Without further ado, here is the list.

  1. Joe Abercrombie: the Blade Itself
  2. Scott Lynch: the Lies of Locke Lamora
  3. Ellen Kushner: Swordspoint
  4. Jane Austen: Persuasion
  5. Jane Austen: Sense and Sensibility
  6. Jane Austen: Northanger Abbey x2
  7. Patricia C. Wrede & Caroline Stevermer: the Mislaid Magician, or Ten Years After
  8. Charlotte Brontë: Jane Eyre
  9. Patricia C. Wrede & Caroline Stevermer: Sorcery and Cecelia, or the Enchanted Chocolate Pot
  10. Eva Ibbotson: Magic Flutes
  11. Melissa Anelli: Harry, A History
  12. Jane Austen: Pride and Prejudice
  13. Julia Quinn: Brighter Than the Sun
  14. Diana Wynne Jones: Howl’s Moving Castle
  15. Horace Walpole: the Castle of Otranto
  16. Georgette Heyer: Lady of Quality
  17. Karen Joy Fowler: the Jane Austen Book Club
  18. Jane Austen: Mansfield Park
  19. Patricia C. Wrede & Caroline Stevermer: the Grand Tour, or the Purloined Coronation Regalia
  20. P. G. Wodehouse: Aunts Aren’t Gentlemen
  21. Oscar Wilde: the Portrait of Mr W. H.
  22. George R. R. Martin: A Clash of Kings
  23. Robin McKinley: Rose Daughter
  24. Jeff VanderMeer: City of Saints and Madmen
  25. Georgette Heyer: Devil’s Cub
  26. Hannu Rajaniemi: the Quantum Thief
  27. Charles Dickens: Oliver Twist
  28. Susanna Clarke: Jonathan Strange & Mr Norrell
  29. Ilmari Turja: Kuiva juusto
  30. Stephanie Laurens: Four in Hand
  31. J. K. Rowling: Harry Potter and the Deathly Hallows
  32. Georgette Heyer: Black Moth
  33. Oscar Wilde: the Picture of Dorian Gray
  34. Douglas Hulick: Among Thieves
  35. George R. R. Martin: A Storm of Swords part 1: Steel and Snow
  36. Patrick Rothfuss: the Name of the Wind
  37. Drew D. Gray: London’s Shadows
  38. Jim Butcher: Storm Front
  39. George R. R. Martin: A Storm of Swords part 2: Blood and Gold
  40. Sir Arthur Conan Doyle: the Adventures of Sherlock Holmes
  41. Sam Sykes: Tome of the Undergates
  42. Georgette Heyer: Regency Buck
  43. Hilary Mantel: Wolf Hall
  44. Homer: Odyssey
  45. Mark Lawrence: Prince of Thorns
  46. George R. R. Martin: A Feast for Crows
  47. Euripides: Medea
  48. Glen Duncan: the Last Werewolf
  49. Ellen Kushner & Delia Sherman: the Fall of the Kings
  50. Catherine Arnold: City of Sin
  51. Georgette Heyer: These Old Shades
  52. Dante Alighieri: Inferno
  53. Dan Abnett: Triumff, Her Majesty’s Hero
  54. Miguel de Cervantes Saavedra: Don Quixote, part 1
  55. Voltaire: Candide
  56. Johann Wolfgang von Goethe: the Sorrows of Young Werther
  57. Patrick Rothfuss: the Wise Man’s Fear
  58. George R. R. Martin: A Dance with Dragons
  59. Julia Quinn: Everything and the Moon
  60. Maurice Leblanc: Arsène Lupin, Gentleman Burglar
  61. Maurice Leblanc: 813
  62. Brandon Sanderson: the Final Empire
  63. Brandon Sanderson: the Well of Ascension
  64. Brandon Sanderson: the Hero of Ages
  65. Maurice Leblanc: Arsène Lupin vs Sherlock Holmes

65 out of 50 is not bad, although I say it myself.

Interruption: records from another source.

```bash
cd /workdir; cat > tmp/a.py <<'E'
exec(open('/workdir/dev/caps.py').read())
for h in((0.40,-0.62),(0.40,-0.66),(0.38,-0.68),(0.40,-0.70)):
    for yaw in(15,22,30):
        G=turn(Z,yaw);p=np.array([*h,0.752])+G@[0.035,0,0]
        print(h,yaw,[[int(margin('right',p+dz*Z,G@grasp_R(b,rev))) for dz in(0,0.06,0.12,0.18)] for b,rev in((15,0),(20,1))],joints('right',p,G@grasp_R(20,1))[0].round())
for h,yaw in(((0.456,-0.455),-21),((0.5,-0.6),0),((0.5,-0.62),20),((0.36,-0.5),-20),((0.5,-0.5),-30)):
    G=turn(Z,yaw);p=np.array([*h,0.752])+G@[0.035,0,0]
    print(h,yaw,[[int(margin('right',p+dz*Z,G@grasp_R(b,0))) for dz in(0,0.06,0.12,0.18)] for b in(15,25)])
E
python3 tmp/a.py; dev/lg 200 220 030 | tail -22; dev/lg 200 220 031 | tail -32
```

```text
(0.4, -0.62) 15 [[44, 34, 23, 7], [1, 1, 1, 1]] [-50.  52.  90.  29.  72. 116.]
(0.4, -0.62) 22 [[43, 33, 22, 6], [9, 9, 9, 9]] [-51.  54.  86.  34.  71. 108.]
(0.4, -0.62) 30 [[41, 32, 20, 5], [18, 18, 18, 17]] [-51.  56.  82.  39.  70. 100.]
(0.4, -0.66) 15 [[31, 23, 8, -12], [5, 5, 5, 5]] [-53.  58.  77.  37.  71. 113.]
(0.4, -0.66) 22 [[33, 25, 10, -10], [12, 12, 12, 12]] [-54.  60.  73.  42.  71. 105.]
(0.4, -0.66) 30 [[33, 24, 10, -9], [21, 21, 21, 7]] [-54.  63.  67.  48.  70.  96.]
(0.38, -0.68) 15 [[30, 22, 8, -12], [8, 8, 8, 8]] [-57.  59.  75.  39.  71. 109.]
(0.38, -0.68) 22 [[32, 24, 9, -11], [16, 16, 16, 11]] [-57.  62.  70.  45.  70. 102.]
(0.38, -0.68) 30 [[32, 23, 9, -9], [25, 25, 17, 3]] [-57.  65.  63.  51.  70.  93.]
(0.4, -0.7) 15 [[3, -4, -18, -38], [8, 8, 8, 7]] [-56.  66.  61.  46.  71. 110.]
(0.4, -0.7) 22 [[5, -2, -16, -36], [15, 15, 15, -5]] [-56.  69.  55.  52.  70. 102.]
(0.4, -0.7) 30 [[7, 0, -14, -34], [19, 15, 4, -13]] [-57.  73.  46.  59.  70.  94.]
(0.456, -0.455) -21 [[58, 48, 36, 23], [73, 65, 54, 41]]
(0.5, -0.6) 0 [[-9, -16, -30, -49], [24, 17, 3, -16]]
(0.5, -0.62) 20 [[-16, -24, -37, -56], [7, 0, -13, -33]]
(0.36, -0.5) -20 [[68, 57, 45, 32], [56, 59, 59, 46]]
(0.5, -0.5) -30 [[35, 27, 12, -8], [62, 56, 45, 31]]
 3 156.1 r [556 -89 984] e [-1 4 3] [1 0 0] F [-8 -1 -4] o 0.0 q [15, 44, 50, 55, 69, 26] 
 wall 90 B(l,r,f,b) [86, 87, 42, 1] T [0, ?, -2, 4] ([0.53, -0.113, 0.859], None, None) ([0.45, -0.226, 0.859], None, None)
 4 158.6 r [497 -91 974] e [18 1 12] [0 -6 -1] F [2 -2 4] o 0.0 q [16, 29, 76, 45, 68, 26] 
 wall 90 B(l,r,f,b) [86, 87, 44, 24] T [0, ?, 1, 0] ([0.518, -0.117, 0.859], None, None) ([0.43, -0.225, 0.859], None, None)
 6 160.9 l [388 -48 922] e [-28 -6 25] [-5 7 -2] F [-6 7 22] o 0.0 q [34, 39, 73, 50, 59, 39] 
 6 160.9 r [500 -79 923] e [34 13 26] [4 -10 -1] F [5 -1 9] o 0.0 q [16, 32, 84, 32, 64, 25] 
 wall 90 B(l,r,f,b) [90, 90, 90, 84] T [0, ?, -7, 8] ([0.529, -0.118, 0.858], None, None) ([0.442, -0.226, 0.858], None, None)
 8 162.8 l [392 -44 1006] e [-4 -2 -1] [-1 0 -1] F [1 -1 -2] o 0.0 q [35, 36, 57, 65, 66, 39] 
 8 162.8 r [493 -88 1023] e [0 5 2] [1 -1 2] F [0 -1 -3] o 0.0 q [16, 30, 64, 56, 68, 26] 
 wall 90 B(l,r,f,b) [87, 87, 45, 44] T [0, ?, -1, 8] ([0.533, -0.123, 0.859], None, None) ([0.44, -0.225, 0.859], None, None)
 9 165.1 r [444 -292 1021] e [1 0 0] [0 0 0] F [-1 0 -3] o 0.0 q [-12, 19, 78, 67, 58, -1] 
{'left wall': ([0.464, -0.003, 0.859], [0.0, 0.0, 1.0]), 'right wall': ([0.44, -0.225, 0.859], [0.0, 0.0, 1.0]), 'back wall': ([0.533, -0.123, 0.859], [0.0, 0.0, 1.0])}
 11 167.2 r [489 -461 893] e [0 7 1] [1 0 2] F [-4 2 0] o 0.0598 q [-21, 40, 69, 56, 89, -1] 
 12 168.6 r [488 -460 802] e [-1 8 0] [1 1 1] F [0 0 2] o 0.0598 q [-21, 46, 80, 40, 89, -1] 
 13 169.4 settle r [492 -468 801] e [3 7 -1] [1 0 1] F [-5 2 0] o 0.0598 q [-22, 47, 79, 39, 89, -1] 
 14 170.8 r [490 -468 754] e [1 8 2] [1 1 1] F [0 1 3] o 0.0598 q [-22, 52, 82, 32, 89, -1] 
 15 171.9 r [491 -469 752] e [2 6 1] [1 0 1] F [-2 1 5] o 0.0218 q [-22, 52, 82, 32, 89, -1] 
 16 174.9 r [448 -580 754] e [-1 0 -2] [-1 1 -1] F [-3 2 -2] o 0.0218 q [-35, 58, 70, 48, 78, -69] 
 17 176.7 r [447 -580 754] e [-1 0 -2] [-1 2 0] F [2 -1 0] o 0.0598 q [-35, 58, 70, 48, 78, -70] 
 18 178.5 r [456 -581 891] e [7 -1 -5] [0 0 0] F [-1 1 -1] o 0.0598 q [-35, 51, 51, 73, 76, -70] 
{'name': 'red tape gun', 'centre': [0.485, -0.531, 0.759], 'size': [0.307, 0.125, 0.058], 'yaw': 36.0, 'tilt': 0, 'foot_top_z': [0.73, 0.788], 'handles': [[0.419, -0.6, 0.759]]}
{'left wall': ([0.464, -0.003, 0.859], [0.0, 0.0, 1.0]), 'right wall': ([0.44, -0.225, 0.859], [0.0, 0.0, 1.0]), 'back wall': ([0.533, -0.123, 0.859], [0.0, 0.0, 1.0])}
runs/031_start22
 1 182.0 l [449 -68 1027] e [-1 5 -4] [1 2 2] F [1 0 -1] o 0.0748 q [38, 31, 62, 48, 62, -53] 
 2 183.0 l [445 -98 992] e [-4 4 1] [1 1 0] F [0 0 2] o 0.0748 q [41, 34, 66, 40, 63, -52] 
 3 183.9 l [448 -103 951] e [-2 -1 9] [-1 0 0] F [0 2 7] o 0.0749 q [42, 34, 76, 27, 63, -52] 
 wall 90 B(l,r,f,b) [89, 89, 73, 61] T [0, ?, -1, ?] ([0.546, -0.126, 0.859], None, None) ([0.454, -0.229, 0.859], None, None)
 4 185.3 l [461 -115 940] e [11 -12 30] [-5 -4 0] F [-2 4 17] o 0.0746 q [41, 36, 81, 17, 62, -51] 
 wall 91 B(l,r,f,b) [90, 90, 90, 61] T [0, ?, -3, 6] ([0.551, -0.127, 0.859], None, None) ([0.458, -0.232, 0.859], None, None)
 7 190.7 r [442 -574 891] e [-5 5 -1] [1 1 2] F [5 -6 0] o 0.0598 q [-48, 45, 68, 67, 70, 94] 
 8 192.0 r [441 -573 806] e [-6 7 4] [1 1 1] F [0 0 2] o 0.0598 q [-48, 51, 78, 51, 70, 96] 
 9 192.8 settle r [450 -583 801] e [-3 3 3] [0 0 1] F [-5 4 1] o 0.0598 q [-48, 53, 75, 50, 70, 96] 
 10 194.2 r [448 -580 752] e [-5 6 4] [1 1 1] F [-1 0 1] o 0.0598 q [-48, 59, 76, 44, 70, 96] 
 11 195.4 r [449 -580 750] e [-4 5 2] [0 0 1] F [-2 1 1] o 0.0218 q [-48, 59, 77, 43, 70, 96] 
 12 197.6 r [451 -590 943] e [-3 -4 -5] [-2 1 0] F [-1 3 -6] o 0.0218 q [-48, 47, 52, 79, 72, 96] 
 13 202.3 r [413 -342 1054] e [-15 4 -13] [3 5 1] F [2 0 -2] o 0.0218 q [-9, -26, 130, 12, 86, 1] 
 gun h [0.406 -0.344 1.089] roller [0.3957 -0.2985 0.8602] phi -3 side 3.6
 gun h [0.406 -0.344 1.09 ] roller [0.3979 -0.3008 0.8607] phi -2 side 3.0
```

For a couple of years now I have found, usually during the summer, a book that has made me go “WOW!” This reaction usually means I fall in love with the author and read just about anything by them I can lay my hands on, and the previous years they have been:

  • 2009 – Scott Lynch (the Lies of Locke Lamora)
  • 2010 – Ellen Kushner (Privilege of the Sword)

The WOW of 2011 is… Mark Lawrence (Prince of Thorns)! I am beyond excited that the sequel, King of Thorns, is coming out in August this year – I will do an anticipation list later this month.

So that’s all, folks. I will get back to reading now, before it gets awfully late.(It already is, but I have two more weeks of vacation before I have to pay attention to keeping regular hours again.)